Arriving in London as a study abroad student is liquid chaos. Be prepared the first night. There is a mountain of logistics that I had to take care of the first couple of days, and the quicker the better. I was living in student accomodations and on the first day, by the time I had arrived in London, eaten and found where I was living I was exhausted. I rode the elevator up to my floor and found my door. I was tired, it was a long flight, I was a bit cold and to my pleasant surprise when I opened the door to my room there was no bedding. That night I slept in my clothes with my big trench coat pulled over me for warmth. Later on I would learn that my experience was not unique. To any study abroad student moving anywhere, take care of the basics, and take care of them quickly. First bedding, then technology. There is nothing worse than a cold bed with no blankets in London.
Once the basic logistics and preparations of moving in are taken care of, be prepared to spread your wings as a social butterfly and flap fast. The first two weeks of introductions are the most crucial, and will play an important part in your happiness and feelings about studying abroad as time goes by.

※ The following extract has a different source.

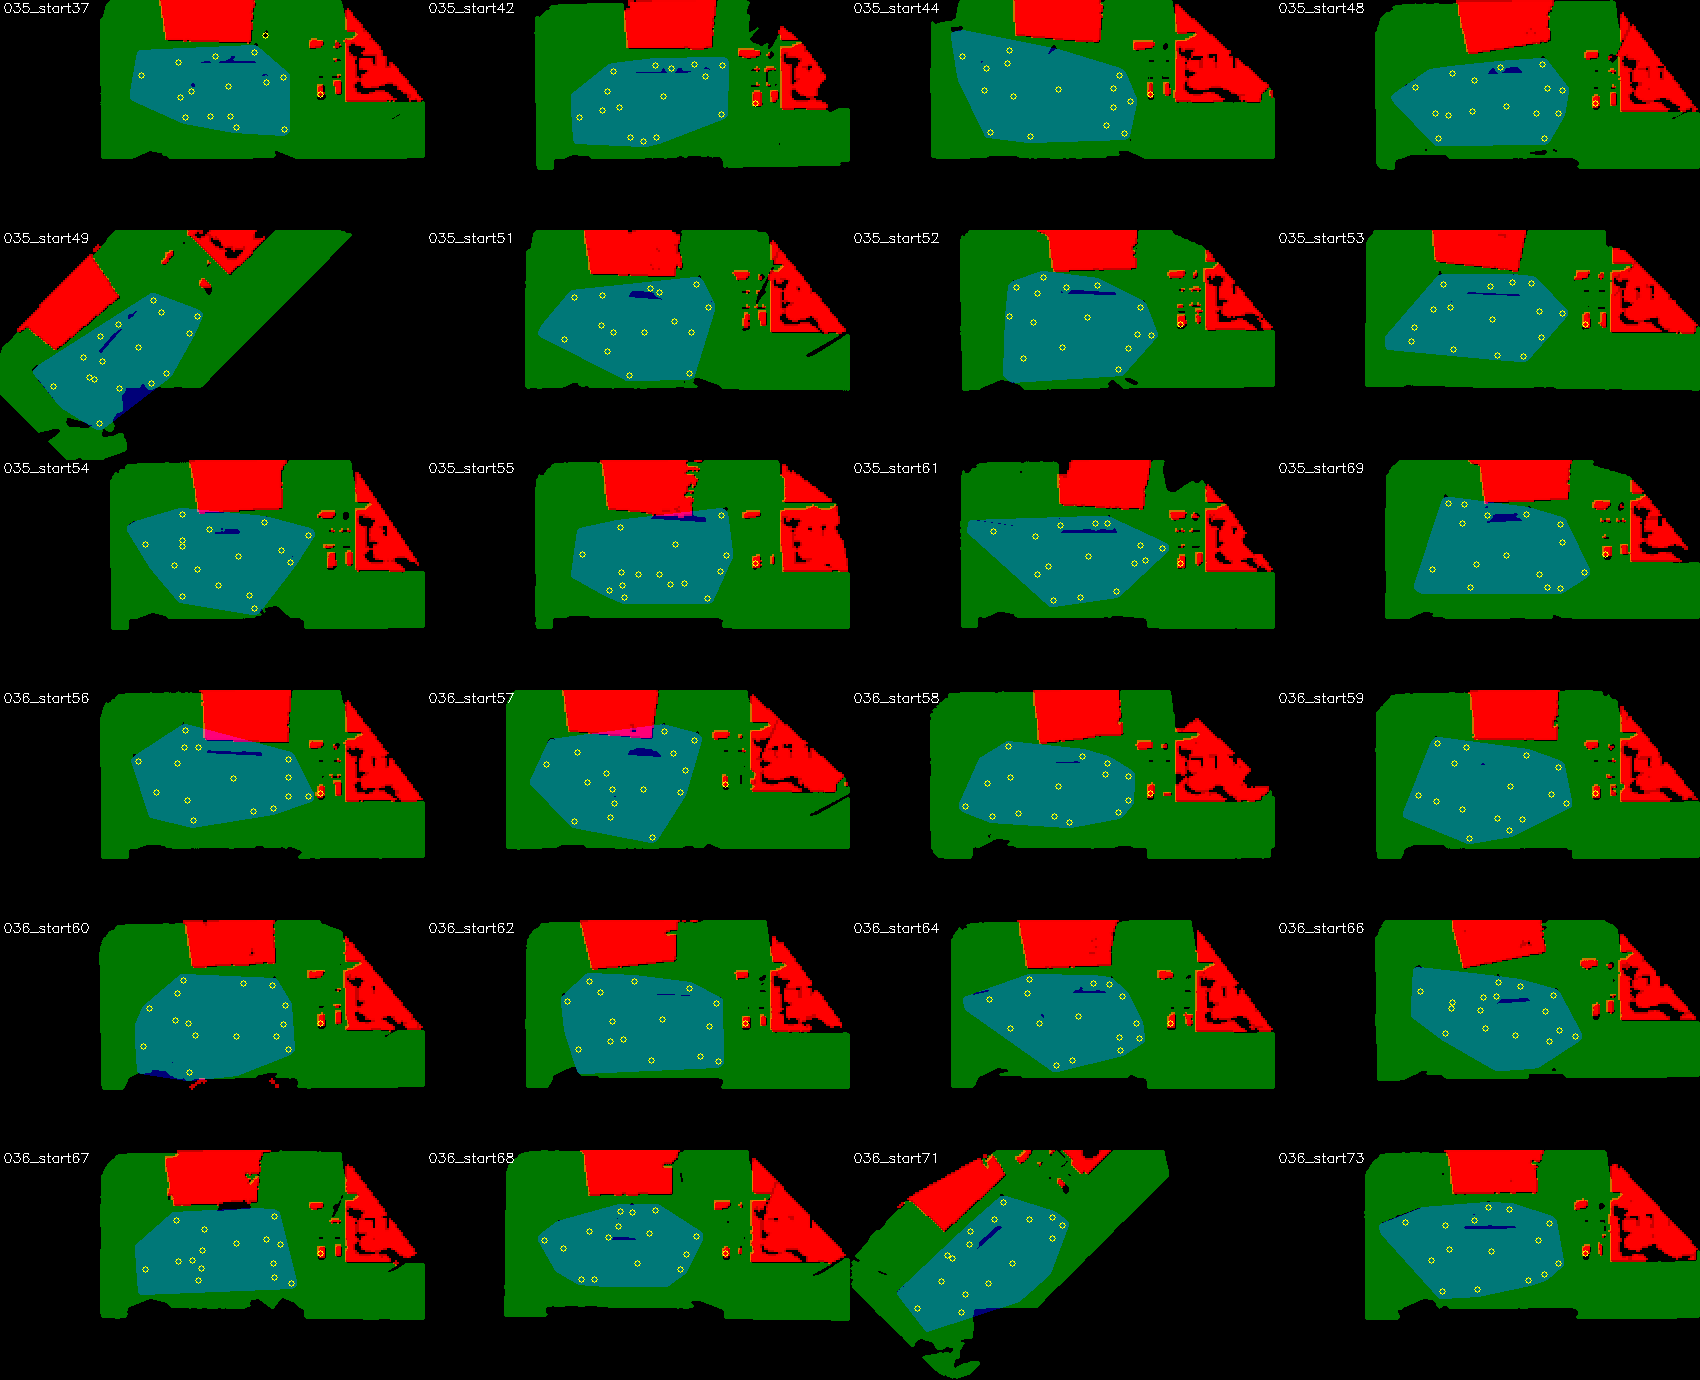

Friends. Regardless of what city or country you are in, friends are what will make living enjoyable and make any place fun to explore, especially London. The first couple of weeks I remember is all socializing events, from pubs to dancing to comedy nights. Go to all of them. I am writing this piece at the end of my tenure here in London and I can say that I am still friends with many of the people that I met in the introductory weeks. Some groups of friends will fade, and some will introduce you to others who become friends, but a healthy social network is crucial in studying abroad. Some of the people that I met during introductory week I do not really see anymore. However, from the ones that I did, became friends and we are still friends blossoming into a large group, but it could have been engineered. Simply, it happened naturally. I am so grateful to have shared the experience of studying abroad in London with them because it is the people around that make the memories not the city.
Although it may seem like a long distance to leave your new home, or daunting to meet new people, showing up is the hardest part, but the most important part. Most study abroad students when they arrive don’t have any friends. I didn’t. The juiciest most important aspect of my first couple of weeks studying abroad was simply to show up, and talk to at least one new person every day.
Making friends is hard, but living in London alone is much harder.